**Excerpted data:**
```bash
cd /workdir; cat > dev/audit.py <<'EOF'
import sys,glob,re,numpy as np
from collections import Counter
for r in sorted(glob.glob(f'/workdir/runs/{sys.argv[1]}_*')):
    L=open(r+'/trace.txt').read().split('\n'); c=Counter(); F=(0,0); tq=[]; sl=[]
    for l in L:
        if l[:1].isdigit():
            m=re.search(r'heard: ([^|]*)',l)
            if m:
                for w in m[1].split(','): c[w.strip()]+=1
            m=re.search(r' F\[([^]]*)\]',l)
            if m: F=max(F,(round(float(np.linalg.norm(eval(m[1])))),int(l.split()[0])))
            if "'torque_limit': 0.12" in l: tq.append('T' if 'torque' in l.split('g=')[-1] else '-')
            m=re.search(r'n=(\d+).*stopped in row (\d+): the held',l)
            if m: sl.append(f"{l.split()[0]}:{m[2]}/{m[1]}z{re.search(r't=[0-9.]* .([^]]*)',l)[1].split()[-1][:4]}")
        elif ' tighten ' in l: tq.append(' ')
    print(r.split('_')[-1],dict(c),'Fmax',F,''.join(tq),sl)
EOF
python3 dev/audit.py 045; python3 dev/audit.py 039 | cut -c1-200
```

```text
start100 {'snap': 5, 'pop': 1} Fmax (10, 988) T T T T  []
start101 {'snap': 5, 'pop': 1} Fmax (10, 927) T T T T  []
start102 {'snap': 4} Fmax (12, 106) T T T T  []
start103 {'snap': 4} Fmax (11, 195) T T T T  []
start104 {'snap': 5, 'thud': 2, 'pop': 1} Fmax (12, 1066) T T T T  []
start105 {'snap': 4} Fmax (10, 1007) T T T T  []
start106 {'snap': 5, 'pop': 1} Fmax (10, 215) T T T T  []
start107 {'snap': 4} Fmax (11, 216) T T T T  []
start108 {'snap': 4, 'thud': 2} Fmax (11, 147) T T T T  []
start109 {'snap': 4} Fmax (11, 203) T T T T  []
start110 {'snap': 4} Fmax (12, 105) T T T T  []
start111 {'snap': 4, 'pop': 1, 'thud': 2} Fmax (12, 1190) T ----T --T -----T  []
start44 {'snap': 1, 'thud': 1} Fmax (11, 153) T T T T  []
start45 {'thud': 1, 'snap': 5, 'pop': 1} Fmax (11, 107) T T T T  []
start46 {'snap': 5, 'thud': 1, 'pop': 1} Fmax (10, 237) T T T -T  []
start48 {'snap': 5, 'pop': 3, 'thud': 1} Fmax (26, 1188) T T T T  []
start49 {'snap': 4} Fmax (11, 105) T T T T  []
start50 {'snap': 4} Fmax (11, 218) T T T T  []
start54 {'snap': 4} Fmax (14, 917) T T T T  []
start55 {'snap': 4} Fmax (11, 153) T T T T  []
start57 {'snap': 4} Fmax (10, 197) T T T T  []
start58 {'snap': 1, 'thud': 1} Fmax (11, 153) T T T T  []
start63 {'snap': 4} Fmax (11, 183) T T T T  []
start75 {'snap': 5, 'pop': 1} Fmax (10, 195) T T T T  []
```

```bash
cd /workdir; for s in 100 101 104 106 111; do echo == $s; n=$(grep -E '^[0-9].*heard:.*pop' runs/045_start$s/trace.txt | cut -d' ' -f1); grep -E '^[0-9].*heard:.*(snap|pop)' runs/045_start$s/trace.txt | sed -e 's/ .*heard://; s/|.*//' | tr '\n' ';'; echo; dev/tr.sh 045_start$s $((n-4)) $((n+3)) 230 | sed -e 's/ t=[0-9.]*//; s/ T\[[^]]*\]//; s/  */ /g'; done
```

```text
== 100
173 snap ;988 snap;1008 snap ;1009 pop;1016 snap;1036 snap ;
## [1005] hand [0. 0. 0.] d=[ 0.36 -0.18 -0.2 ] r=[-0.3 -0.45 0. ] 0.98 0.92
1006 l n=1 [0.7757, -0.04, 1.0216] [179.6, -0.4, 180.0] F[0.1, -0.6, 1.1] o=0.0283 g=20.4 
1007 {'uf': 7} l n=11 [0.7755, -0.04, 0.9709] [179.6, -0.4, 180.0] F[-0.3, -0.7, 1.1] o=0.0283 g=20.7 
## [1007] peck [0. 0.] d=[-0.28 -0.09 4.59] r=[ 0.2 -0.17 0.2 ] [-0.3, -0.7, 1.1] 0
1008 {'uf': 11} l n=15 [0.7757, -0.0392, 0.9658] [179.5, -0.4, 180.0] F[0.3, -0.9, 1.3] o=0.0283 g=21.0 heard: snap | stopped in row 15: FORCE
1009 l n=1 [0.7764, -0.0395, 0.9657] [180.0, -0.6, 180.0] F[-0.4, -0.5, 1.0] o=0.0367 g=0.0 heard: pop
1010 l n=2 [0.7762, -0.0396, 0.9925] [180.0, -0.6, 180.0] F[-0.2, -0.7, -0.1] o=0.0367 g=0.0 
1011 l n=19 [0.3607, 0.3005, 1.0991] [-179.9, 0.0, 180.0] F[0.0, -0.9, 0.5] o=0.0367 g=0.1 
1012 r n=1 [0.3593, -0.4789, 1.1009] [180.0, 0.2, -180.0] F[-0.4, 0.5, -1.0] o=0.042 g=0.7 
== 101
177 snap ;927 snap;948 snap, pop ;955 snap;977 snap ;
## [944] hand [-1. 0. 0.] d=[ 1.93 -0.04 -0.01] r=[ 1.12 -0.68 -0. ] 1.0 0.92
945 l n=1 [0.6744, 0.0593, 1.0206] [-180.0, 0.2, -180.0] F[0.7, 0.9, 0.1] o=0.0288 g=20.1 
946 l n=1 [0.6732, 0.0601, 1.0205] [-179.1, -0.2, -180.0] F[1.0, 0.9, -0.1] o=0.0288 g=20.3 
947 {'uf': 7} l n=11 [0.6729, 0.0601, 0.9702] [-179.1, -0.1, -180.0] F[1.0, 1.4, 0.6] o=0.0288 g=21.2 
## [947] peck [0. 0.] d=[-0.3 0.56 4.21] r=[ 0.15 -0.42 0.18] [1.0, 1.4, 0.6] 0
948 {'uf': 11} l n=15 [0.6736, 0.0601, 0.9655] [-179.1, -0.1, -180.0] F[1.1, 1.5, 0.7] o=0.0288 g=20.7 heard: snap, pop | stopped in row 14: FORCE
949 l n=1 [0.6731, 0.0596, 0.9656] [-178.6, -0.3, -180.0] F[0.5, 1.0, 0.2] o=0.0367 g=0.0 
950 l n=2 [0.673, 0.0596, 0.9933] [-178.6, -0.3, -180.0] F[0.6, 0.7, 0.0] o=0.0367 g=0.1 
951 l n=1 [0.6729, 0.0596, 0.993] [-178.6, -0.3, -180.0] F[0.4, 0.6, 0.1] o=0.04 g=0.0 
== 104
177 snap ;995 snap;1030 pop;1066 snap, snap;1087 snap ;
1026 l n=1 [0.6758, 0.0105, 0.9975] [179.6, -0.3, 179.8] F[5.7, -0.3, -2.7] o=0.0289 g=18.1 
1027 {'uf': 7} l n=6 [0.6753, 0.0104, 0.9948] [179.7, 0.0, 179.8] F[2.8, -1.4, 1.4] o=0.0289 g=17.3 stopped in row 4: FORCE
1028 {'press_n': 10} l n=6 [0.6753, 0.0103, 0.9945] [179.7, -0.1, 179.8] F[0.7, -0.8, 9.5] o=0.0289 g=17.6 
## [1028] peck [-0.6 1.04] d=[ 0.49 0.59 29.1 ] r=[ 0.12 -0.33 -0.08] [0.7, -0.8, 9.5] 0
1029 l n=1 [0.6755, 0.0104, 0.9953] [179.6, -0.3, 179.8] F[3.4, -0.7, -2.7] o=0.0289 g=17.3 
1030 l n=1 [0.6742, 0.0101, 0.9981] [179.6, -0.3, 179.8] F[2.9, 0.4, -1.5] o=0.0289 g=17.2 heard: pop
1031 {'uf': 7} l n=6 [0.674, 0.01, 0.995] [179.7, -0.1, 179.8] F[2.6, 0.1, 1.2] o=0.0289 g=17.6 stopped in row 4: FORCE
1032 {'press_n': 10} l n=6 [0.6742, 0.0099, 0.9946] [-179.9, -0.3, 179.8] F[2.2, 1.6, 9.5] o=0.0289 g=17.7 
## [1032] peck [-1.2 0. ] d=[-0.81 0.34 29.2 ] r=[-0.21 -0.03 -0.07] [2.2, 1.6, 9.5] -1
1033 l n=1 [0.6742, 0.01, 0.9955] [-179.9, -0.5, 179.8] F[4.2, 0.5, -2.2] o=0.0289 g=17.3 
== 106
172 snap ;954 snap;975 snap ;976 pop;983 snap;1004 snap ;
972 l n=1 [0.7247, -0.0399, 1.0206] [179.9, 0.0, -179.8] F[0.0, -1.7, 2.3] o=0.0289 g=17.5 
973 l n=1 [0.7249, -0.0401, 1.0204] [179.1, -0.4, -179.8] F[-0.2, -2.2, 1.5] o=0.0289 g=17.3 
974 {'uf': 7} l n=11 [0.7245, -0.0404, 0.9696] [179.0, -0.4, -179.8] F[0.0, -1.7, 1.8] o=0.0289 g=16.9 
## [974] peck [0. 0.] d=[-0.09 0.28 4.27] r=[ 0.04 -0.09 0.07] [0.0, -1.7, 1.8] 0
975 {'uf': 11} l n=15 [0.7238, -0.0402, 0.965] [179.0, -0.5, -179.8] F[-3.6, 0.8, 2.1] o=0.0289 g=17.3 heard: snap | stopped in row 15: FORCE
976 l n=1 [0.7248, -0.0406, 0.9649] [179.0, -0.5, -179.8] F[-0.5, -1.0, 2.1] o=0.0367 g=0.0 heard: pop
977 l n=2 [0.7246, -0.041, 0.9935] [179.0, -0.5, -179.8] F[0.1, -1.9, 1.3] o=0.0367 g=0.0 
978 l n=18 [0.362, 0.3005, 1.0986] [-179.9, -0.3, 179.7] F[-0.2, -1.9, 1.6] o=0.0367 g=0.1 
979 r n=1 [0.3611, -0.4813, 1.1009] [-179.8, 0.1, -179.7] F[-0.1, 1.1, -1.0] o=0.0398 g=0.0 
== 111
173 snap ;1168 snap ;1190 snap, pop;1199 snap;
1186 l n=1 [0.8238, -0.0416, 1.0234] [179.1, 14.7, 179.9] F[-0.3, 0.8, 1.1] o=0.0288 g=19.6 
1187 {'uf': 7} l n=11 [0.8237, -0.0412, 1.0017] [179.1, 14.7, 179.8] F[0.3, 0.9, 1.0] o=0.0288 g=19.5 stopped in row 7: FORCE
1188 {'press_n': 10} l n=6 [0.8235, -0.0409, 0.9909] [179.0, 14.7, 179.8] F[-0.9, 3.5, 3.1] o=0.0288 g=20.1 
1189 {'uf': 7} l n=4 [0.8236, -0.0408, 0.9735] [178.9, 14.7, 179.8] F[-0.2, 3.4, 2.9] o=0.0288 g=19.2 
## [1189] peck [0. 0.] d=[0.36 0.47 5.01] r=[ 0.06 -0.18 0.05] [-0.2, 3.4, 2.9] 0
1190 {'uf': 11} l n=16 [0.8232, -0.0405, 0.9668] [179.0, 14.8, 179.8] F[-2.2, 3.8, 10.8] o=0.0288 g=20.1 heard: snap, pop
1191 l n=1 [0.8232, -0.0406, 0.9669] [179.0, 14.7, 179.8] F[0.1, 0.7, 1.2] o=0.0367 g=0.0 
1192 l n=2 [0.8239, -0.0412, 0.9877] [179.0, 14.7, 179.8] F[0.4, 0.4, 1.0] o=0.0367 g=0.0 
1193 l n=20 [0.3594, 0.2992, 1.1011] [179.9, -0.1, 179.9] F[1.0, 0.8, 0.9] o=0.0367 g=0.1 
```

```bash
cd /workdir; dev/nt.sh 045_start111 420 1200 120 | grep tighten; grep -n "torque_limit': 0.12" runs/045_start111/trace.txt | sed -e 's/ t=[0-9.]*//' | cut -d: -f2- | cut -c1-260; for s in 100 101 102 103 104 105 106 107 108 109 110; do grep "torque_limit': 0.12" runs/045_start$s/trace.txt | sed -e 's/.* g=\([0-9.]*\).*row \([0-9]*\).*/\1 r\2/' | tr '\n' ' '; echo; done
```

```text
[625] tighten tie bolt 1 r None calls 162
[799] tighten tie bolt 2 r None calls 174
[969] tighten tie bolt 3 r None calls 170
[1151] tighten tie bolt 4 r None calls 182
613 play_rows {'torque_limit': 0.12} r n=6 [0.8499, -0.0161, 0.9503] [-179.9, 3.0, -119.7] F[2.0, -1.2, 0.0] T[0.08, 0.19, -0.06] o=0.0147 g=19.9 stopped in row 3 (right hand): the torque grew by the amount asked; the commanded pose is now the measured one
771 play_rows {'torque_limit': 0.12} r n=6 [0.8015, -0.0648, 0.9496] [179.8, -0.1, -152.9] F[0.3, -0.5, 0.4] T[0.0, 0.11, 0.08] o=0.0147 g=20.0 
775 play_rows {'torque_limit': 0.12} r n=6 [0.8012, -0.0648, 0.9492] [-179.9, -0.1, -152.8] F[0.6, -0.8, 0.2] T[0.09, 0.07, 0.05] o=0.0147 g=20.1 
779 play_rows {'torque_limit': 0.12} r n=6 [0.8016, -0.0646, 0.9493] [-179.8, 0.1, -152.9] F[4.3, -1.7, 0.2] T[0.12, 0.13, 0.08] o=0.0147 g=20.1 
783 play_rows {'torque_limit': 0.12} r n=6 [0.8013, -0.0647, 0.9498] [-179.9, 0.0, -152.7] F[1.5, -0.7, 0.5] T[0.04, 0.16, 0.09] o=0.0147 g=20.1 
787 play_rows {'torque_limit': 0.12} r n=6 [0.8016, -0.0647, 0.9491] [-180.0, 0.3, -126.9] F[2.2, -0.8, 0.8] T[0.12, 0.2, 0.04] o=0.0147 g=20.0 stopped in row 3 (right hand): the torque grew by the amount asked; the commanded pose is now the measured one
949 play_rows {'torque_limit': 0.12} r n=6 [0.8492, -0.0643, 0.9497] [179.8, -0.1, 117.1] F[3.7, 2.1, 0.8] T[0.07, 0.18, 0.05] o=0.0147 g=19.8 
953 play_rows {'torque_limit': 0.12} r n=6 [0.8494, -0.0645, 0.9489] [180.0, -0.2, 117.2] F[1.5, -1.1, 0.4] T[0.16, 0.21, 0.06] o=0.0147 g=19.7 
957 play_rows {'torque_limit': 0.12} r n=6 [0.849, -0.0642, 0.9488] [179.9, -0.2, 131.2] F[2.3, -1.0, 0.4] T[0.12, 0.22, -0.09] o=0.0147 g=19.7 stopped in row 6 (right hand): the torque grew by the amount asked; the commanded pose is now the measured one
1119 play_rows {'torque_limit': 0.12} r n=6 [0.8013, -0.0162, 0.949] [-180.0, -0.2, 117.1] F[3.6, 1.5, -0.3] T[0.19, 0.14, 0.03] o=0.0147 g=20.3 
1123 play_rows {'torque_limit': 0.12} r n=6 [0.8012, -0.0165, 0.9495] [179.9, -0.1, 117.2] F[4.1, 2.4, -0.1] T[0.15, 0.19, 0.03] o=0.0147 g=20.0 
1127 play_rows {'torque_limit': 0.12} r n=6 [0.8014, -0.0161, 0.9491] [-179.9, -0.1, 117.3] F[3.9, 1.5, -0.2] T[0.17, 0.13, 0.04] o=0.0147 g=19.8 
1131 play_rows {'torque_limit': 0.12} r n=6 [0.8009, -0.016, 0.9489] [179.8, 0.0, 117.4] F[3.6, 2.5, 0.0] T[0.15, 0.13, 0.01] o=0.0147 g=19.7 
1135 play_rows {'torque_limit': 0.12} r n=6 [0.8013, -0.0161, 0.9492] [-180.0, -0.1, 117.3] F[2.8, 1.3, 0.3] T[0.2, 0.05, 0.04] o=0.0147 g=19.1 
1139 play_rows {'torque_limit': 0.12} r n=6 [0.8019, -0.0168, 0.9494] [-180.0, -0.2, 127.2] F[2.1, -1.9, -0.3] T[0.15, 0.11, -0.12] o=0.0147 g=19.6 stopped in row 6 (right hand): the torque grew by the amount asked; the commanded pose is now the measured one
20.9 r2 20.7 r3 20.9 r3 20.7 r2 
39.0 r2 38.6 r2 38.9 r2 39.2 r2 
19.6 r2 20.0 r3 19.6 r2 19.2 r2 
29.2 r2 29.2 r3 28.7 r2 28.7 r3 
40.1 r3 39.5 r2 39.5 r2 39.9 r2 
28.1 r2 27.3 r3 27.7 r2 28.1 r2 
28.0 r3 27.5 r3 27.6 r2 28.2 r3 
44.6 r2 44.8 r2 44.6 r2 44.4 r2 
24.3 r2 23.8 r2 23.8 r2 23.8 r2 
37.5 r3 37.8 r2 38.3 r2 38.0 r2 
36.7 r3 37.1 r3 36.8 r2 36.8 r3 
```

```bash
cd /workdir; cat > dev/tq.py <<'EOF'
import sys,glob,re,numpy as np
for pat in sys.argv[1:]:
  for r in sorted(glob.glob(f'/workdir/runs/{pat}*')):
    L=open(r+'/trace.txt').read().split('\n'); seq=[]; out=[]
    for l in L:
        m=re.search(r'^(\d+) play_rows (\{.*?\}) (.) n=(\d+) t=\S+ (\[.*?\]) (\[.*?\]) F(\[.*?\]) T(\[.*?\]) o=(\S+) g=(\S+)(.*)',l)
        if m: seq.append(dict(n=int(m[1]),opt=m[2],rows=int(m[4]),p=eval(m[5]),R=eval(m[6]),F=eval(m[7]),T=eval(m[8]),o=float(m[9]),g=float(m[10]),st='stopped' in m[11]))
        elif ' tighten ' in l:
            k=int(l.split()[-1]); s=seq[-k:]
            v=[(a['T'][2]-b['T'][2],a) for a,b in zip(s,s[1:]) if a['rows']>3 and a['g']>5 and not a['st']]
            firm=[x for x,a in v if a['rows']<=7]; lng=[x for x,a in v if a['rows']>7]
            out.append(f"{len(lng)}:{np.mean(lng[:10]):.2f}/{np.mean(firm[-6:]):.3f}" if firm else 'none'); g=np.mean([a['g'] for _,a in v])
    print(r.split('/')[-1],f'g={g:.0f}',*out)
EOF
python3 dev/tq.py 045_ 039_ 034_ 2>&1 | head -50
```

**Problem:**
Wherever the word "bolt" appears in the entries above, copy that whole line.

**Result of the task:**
[625] tighten tie bolt 1 r None calls 162
[799] tighten tie bolt 2 r None calls 174
[969] tighten tie bolt 3 r None calls 170
[1151] tighten tie bolt 4 r None calls 182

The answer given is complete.